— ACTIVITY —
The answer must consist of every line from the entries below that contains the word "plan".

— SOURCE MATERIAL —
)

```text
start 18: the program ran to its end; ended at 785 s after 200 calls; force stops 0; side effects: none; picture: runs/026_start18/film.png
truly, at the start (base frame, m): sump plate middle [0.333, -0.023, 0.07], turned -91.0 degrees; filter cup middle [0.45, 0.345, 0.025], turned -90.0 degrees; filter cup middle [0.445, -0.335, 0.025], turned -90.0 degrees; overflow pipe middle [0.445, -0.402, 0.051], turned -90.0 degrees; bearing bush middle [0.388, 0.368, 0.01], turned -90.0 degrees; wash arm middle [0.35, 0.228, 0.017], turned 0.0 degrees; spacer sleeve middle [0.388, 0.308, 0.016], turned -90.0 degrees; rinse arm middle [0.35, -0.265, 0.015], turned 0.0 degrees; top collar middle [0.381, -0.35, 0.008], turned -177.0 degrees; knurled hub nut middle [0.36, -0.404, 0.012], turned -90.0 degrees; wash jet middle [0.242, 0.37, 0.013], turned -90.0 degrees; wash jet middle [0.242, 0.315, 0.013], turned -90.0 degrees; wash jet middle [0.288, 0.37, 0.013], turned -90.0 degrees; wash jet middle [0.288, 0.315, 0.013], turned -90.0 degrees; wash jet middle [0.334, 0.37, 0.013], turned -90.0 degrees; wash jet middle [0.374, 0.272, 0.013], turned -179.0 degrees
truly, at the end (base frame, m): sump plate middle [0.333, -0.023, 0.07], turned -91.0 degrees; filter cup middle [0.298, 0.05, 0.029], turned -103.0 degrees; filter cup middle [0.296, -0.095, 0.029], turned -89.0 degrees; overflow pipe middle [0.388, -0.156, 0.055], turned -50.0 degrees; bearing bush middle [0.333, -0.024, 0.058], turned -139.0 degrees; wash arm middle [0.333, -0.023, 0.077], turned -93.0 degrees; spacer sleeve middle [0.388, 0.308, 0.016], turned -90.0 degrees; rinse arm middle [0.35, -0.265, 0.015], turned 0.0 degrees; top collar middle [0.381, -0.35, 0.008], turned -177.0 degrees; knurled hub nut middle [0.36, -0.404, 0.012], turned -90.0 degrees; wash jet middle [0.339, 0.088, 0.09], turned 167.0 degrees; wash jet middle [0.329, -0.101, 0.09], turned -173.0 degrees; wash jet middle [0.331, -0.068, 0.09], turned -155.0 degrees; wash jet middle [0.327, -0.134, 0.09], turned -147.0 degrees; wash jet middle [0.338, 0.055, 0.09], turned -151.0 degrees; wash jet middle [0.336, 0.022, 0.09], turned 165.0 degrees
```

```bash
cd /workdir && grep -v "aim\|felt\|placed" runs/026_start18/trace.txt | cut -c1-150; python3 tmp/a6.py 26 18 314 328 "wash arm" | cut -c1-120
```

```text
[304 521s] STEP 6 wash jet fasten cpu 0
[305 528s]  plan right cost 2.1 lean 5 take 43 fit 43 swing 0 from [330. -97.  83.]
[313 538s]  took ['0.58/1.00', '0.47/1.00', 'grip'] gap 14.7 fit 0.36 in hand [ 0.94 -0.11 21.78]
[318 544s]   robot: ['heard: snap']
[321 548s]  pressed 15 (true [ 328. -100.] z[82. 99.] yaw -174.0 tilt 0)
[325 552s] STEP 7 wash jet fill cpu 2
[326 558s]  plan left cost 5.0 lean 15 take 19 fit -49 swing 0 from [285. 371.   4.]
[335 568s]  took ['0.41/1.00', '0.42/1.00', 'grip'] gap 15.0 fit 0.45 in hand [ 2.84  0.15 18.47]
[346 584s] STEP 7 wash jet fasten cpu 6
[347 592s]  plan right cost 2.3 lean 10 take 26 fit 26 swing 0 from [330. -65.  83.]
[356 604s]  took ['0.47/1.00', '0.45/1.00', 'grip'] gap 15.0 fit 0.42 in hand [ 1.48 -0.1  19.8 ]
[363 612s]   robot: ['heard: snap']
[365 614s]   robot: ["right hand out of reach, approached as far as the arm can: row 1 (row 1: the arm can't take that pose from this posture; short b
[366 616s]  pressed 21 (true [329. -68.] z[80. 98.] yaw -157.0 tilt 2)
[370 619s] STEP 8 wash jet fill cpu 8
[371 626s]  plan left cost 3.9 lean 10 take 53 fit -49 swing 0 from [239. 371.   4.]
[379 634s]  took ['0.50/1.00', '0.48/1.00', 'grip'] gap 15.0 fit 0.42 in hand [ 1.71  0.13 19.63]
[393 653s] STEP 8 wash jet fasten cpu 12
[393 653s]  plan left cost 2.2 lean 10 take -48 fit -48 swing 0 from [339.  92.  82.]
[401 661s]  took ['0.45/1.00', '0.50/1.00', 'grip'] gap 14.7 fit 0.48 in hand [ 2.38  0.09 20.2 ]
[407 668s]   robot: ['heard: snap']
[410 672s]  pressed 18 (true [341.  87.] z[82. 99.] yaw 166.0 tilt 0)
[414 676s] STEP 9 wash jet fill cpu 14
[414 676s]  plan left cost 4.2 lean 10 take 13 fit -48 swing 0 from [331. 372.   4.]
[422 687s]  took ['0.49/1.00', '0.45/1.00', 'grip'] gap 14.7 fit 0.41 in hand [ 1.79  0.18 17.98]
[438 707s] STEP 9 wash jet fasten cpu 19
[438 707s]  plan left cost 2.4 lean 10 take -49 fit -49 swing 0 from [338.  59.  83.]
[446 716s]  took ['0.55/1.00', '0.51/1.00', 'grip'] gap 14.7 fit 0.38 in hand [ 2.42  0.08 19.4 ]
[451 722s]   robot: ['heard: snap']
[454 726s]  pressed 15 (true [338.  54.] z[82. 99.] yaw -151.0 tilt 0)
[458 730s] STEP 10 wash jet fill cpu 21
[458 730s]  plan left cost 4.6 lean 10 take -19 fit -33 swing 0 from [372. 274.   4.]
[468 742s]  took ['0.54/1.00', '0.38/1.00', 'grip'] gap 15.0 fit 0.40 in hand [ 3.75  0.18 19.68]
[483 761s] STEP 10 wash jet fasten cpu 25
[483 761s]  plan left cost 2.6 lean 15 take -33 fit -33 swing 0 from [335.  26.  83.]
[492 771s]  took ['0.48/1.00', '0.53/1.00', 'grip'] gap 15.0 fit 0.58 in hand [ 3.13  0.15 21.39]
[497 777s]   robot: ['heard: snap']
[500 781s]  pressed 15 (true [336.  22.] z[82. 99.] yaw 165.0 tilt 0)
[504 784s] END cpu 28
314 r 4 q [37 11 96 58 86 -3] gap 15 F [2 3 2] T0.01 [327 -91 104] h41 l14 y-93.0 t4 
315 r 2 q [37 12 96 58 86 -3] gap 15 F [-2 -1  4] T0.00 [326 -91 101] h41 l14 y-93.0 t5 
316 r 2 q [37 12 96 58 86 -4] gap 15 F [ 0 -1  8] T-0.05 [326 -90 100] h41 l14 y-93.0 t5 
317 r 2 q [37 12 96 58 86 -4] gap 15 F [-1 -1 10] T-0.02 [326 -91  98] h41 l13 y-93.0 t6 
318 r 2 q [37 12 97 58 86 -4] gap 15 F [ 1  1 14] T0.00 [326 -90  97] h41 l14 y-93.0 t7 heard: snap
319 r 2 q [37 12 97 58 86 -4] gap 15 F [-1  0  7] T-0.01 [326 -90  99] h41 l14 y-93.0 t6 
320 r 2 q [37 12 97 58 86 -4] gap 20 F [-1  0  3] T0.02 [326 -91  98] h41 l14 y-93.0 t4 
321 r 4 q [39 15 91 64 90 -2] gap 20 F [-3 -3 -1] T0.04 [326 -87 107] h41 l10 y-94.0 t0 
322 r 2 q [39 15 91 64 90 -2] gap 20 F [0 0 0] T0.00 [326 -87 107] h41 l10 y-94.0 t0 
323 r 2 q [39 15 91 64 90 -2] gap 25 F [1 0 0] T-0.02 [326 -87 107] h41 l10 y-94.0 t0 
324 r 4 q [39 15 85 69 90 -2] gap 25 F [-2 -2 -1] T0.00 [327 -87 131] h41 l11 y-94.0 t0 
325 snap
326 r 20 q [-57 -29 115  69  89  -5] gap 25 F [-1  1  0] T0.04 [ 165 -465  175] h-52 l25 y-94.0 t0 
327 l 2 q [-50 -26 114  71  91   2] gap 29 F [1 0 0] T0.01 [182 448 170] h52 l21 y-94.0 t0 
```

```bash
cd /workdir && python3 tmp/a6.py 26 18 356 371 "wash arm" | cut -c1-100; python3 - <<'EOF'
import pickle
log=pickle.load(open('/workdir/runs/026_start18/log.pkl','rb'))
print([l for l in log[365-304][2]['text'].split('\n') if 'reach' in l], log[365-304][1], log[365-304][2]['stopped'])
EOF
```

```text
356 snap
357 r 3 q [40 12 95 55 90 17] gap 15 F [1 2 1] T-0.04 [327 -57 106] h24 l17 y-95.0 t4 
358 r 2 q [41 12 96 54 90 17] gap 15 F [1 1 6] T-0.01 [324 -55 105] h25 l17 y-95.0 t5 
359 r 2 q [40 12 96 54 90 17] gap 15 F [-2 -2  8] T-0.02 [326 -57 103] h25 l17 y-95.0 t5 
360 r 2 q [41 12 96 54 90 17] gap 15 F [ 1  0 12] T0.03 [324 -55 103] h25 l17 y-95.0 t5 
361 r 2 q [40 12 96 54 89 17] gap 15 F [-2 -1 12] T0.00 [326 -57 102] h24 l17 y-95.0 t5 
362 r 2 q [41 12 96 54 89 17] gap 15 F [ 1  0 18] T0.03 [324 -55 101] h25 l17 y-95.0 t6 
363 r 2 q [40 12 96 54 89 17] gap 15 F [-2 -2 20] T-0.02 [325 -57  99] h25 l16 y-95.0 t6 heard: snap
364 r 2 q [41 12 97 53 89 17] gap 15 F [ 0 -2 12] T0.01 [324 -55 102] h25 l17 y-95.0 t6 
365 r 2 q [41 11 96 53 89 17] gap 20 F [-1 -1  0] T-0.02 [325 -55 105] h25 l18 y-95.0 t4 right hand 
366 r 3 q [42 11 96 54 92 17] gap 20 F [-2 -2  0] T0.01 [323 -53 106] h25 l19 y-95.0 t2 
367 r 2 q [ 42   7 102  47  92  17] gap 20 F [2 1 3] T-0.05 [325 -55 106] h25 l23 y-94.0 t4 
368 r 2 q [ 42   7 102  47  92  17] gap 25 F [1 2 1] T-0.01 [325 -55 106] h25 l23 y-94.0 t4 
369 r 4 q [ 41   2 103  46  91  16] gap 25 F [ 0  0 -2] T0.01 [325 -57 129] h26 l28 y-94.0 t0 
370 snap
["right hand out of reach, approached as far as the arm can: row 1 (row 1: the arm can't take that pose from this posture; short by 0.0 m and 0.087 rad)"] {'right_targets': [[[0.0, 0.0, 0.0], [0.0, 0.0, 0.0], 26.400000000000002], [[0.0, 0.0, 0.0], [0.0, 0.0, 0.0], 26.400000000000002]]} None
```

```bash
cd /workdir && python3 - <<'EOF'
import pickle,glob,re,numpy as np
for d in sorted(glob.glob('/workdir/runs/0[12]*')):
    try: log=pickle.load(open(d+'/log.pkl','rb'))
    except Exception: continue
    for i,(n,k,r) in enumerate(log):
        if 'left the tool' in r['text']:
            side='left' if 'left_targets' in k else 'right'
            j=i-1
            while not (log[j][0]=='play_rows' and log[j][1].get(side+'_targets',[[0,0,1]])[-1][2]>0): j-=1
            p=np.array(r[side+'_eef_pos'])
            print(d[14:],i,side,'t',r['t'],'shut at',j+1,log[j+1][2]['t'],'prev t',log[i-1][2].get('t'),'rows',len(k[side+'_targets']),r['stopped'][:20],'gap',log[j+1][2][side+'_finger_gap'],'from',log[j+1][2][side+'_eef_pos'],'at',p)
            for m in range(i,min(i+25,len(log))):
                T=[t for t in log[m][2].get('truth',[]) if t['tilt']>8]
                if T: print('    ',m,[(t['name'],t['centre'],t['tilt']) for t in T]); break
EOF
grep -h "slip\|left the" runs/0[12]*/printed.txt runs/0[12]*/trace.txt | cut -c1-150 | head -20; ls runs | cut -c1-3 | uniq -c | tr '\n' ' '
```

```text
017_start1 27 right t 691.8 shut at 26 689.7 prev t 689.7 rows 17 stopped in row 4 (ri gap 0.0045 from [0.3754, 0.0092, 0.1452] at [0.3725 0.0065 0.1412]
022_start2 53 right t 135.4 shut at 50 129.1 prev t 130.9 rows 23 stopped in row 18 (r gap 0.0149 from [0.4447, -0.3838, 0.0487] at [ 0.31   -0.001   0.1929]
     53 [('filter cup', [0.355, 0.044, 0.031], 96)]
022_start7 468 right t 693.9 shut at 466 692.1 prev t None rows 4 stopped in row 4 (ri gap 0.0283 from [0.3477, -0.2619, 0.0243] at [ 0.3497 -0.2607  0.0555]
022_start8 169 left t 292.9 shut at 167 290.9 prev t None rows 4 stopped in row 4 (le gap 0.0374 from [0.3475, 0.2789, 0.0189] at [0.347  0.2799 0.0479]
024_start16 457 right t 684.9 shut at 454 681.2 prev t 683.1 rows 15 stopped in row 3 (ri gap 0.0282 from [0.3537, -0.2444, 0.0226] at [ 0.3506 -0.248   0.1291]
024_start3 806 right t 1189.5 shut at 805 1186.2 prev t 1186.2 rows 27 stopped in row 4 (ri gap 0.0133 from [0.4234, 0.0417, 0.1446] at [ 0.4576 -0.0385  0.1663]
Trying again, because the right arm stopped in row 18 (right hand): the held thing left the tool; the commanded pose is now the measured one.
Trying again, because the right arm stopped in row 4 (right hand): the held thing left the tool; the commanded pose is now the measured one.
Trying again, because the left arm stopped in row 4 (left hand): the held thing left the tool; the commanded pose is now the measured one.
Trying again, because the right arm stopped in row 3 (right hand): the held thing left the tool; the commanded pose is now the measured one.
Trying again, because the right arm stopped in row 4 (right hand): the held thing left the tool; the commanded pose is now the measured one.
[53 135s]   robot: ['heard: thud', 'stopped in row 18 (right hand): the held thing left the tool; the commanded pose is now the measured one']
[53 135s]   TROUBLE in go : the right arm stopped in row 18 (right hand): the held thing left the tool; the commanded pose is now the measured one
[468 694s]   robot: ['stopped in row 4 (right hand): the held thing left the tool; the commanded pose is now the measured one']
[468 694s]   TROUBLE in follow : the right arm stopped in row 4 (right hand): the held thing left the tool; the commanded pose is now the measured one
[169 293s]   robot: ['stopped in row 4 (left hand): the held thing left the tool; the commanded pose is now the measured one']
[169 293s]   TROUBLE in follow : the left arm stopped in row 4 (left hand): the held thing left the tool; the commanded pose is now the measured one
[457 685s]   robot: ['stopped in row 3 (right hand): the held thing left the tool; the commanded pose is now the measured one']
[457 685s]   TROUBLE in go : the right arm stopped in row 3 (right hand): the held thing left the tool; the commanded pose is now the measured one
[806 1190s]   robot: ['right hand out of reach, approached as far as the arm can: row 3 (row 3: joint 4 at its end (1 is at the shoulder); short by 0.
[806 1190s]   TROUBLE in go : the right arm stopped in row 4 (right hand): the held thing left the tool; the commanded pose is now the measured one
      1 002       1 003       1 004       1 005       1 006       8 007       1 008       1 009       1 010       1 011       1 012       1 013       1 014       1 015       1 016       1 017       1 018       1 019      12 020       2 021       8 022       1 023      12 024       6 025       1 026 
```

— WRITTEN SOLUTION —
[305 528s]  plan right cost 2.1 lean 5 take 43 fit 43 swing 0 from [330. -97.  83.]
[326 558s]  plan left cost 5.0 lean 15 take 19 fit -49 swing 0 from [285. 371.   4.]
[347 592s]  plan right cost 2.3 lean 10 take 26 fit 26 swing 0 from [330. -65.  83.]
[371 626s]  plan left cost 3.9 lean 10 take 53 fit -49 swing 0 from [239. 371.   4.]
[393 653s]  plan left cost 2.2 lean 10 take -48 fit -48 swing 0 from [339.  92.  82.]
[414 676s]  plan left cost 4.2 lean 10 take 13 fit -48 swing 0 from [331. 372.   4.]
[438 707s]  plan left cost 2.4 lean 10 take -49 fit -49 swing 0 from [338.  59.  83.]
[458 730s]  plan left cost 4.6 lean 10 take -19 fit -33 swing 0 from [372. 274.   4.]
[483 761s]  plan left cost 2.6 lean 15 take -33 fit -33 swing 0 from [335.  26.  83.]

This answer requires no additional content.